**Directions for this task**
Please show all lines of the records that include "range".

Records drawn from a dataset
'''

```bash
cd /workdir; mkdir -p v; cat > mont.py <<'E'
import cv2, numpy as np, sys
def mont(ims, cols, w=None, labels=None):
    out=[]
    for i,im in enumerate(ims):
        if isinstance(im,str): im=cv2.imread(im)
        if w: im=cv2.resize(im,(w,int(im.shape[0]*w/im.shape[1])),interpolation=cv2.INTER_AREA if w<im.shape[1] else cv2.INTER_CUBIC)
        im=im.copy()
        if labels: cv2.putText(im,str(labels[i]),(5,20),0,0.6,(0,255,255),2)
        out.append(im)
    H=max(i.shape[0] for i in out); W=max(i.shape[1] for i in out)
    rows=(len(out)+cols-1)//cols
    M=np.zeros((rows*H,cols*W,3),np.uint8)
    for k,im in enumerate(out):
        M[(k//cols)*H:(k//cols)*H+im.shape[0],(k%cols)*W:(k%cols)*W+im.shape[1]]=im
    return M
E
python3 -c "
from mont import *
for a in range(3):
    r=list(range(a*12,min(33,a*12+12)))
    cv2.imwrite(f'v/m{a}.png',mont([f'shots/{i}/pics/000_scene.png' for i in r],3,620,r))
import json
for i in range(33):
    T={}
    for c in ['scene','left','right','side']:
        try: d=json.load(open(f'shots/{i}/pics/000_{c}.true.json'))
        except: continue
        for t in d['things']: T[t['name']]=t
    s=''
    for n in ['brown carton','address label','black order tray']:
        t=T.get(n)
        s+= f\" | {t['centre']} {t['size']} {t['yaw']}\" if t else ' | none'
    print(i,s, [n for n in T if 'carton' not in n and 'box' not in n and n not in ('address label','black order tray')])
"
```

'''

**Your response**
for a in range(3):
    r=list(range(a*12,min(33,a*12+12)))
for i in range(33):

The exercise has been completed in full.